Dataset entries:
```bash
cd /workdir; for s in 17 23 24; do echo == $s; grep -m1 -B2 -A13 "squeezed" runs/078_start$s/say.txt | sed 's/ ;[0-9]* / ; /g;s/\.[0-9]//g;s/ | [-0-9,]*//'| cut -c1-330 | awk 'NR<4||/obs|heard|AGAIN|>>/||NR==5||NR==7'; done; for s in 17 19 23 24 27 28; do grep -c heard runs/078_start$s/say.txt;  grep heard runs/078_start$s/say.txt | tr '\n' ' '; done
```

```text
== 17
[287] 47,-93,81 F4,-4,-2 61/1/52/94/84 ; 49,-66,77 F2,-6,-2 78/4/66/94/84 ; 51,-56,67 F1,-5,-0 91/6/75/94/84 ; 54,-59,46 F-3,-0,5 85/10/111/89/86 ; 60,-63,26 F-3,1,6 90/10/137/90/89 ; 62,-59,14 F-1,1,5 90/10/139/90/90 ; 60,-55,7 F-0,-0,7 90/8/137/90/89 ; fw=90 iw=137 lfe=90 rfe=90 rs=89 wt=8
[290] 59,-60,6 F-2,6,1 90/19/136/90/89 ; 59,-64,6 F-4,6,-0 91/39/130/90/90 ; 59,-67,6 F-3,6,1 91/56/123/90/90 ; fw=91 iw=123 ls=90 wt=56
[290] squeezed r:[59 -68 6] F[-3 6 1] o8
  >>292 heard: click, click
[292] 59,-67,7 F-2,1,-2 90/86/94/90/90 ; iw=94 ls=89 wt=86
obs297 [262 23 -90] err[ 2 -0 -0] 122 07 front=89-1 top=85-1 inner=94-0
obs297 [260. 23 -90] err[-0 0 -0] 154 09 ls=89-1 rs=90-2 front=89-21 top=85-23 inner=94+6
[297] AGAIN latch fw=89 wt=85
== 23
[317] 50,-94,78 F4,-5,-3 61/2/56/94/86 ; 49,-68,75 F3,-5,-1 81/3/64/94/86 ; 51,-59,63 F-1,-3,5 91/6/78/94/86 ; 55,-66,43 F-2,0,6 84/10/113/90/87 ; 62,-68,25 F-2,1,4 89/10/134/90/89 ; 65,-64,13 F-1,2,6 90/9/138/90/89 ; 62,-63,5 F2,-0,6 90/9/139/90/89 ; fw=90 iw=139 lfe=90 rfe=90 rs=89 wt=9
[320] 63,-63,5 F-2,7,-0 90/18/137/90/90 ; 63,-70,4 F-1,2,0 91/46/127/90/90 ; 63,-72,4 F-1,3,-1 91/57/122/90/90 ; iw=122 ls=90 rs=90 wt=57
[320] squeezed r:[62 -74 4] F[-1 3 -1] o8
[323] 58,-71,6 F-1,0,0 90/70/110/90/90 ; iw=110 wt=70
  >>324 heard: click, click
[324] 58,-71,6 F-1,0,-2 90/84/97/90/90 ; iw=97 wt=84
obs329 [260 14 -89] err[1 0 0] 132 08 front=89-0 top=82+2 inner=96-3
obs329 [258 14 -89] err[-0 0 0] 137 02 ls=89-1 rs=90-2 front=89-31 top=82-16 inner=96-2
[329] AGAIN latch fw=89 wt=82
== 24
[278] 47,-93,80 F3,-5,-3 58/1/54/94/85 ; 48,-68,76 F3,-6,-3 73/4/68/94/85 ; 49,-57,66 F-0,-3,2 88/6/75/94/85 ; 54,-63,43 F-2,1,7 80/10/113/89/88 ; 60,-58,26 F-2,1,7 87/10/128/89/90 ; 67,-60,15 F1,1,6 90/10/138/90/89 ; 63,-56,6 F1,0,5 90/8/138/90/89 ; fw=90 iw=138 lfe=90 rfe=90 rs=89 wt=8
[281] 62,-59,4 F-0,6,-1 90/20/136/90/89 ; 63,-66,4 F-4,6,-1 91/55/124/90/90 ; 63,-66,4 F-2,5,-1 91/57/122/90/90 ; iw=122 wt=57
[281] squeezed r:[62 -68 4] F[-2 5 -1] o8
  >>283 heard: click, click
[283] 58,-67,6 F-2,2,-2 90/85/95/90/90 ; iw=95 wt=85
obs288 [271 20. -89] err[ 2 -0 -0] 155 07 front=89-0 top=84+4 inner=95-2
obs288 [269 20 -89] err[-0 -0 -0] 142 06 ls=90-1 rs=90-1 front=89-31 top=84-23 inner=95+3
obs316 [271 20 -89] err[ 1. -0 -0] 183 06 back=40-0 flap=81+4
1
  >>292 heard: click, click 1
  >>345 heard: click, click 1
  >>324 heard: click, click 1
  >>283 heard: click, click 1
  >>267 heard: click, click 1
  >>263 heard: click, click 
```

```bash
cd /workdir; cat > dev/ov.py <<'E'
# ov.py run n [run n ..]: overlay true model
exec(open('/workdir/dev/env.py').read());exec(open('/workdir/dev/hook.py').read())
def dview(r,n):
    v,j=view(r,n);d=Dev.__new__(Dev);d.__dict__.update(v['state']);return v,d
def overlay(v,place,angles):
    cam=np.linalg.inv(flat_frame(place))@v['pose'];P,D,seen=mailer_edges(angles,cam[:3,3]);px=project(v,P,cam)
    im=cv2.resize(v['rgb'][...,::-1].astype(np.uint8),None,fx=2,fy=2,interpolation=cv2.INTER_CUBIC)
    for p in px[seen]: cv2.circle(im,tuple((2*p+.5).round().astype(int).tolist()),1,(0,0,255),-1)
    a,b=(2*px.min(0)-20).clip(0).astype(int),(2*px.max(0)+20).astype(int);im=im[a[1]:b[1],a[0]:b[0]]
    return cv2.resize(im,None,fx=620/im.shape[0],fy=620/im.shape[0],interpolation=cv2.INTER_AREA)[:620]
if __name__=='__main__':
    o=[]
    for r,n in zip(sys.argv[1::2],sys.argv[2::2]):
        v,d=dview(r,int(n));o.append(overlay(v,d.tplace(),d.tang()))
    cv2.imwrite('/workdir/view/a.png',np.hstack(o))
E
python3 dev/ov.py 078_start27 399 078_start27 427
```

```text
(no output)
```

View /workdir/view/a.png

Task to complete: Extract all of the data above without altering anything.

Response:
```bash
cd /workdir; for s in 17 23 24; do echo == $s; grep -m1 -B2 -A13 "squeezed" runs/078_start$s/say.txt | sed 's/ ;[0-9]* / ; /g;s/\.[0-9]//g;s/ | [-0-9,]*//'| cut -c1-330 | awk 'NR<4||/obs|heard|AGAIN|>>/||NR==5||NR==7'; done; for s in 17 19 23 24 27 28; do grep -c heard runs/078_start$s/say.txt;  grep heard runs/078_start$s/say.txt | tr '\n' ' '; done
```

```text
== 17
[287] 47,-93,81 F4,-4,-2 61/1/52/94/84 ; 49,-66,77 F2,-6,-2 78/4/66/94/84 ; 51,-56,67 F1,-5,-0 91/6/75/94/84 ; 54,-59,46 F-3,-0,5 85/10/111/89/86 ; 60,-63,26 F-3,1,6 90/10/137/90/89 ; 62,-59,14 F-1,1,5 90/10/139/90/90 ; 60,-55,7 F-0,-0,7 90/8/137/90/89 ; fw=90 iw=137 lfe=90 rfe=90 rs=89 wt=8
[290] 59,-60,6 F-2,6,1 90/19/136/90/89 ; 59,-64,6 F-4,6,-0 91/39/130/90/90 ; 59,-67,6 F-3,6,1 91/56/123/90/90 ; fw=91 iw=123 ls=90 wt=56
[290] squeezed r:[59 -68 6] F[-3 6 1] o8
  >>292 heard: click, click
[292] 59,-67,7 F-2,1,-2 90/86/94/90/90 ; iw=94 ls=89 wt=86
obs297 [262 23 -90] err[ 2 -0 -0] 122 07 front=89-1 top=85-1 inner=94-0
obs297 [260. 23 -90] err[-0 0 -0] 154 09 ls=89-1 rs=90-2 front=89-21 top=85-23 inner=94+6
[297] AGAIN latch fw=89 wt=85
== 23
[317] 50,-94,78 F4,-5,-3 61/2/56/94/86 ; 49,-68,75 F3,-5,-1 81/3/64/94/86 ; 51,-59,63 F-1,-3,5 91/6/78/94/86 ; 55,-66,43 F-2,0,6 84/10/113/90/87 ; 62,-68,25 F-2,1,4 89/10/134/90/89 ; 65,-64,13 F-1,2,6 90/9/138/90/89 ; 62,-63,5 F2,-0,6 90/9/139/90/89 ; fw=90 iw=139 lfe=90 rfe=90 rs=89 wt=9
[320] 63,-63,5 F-2,7,-0 90/18/137/90/90 ; 63,-70,4 F-1,2,0 91/46/127/90/90 ; 63,-72,4 F-1,3,-1 91/57/122/90/90 ; iw=122 ls=90 rs=90 wt=57
[320] squeezed r:[62 -74 4] F[-1 3 -1] o8
[323] 58,-71,6 F-1,0,0 90/70/110/90/90 ; iw=110 wt=70
  >>324 heard: click, click
[324] 58,-71,6 F-1,0,-2 90/84/97/90/90 ; iw=97 wt=84
obs329 [260 14 -89] err[1 0 0] 132 08 front=89-0 top=82+2 inner=96-3
obs329 [258 14 -89] err[-0 0 0] 137 02 ls=89-1 rs=90-2 front=89-31 top=82-16 inner=96-2
[329] AGAIN latch fw=89 wt=82
== 24
[278] 47,-93,80 F3,-5,-3 58/1/54/94/85 ; 48,-68,76 F3,-6,-3 73/4/68/94/85 ; 49,-57,66 F-0,-3,2 88/6/75/94/85 ; 54,-63,43 F-2,1,7 80/10/113/89/88 ; 60,-58,26 F-2,1,7 87/10/128/89/90 ; 67,-60,15 F1,1,6 90/10/138/90/89 ; 63,-56,6 F1,0,5 90/8/138/90/89 ; fw=90 iw=138 lfe=90 rfe=90 rs=89 wt=8
[281] 62,-59,4 F-0,6,-1 90/20/136/90/89 ; 63,-66,4 F-4,6,-1 91/55/124/90/90 ; 63,-66,4 F-2,5,-1 91/57/122/90/90 ; iw=122 wt=57
[281] squeezed r:[62 -68 4] F[-2 5 -1] o8
  >>283 heard: click, click
[283] 58,-67,6 F-2,2,-2 90/85/95/90/90 ; iw=95 wt=85
obs288 [271 20. -89] err[ 2 -0 -0] 155 07 front=89-0 top=84+4 inner=95-2
obs288 [269 20 -89] err[-0 -0 -0] 142 06 ls=90-1 rs=90-1 front=89-31 top=84-23 inner=95+3
obs316 [271 20 -89] err[ 1. -0 -0] 183 06 back=40-0 flap=81+4
1
  >>292 heard: click, click 1
  >>345 heard: click, click 1
  >>324 heard: click, click 1
  >>283 heard: click, click 1
  >>267 heard: click, click 1
  >>263 heard: click, click 
```

```bash
cd /workdir; cat > dev/ov.py <<'E'
# ov.py run n [run n ..]: overlay true model
exec(open('/workdir/dev/env.py').read());exec(open('/workdir/dev/hook.py').read())
def dview(r,n):
    v,j=view(r,n);d=Dev.__new__(Dev);d.__dict__.update(v['state']);return v,d
def overlay(v,place,angles):
    cam=np.linalg.inv(flat_frame(place))@v['pose'];P,D,seen=mailer_edges(angles,cam[:3,3]);px=project(v,P,cam)
    im=cv2.resize(v['rgb'][...,::-1].astype(np.uint8),None,fx=2,fy=2,interpolation=cv2.INTER_CUBIC)
    for p in px[seen]: cv2.circle(im,tuple((2*p+.5).round().astype(int).tolist()),1,(0,0,255),-1)
    a,b=(2*px.min(0)-20).clip(0).astype(int),(2*px.max(0)+20).astype(int);im=im[a[1]:b[1],a[0]:b[0]]
    return cv2.resize(im,None,fx=620/im.shape[0],fy=620/im.shape[0],interpolation=cv2.INTER_AREA)[:620]
if __name__=='__main__':
    o=[]
    for r,n in zip(sys.argv[1::2],sys.argv[2::2]):
        v,d=dview(r,int(n));o.append(overlay(v,d.tplace(),d.tang()))
    cv2.imwrite('/workdir/view/a.png',np.hstack(o))
E
python3 dev/ov.py 078_start27 399 078_start27 427
```

```text
(no output)
```

View /workdir/view/a.png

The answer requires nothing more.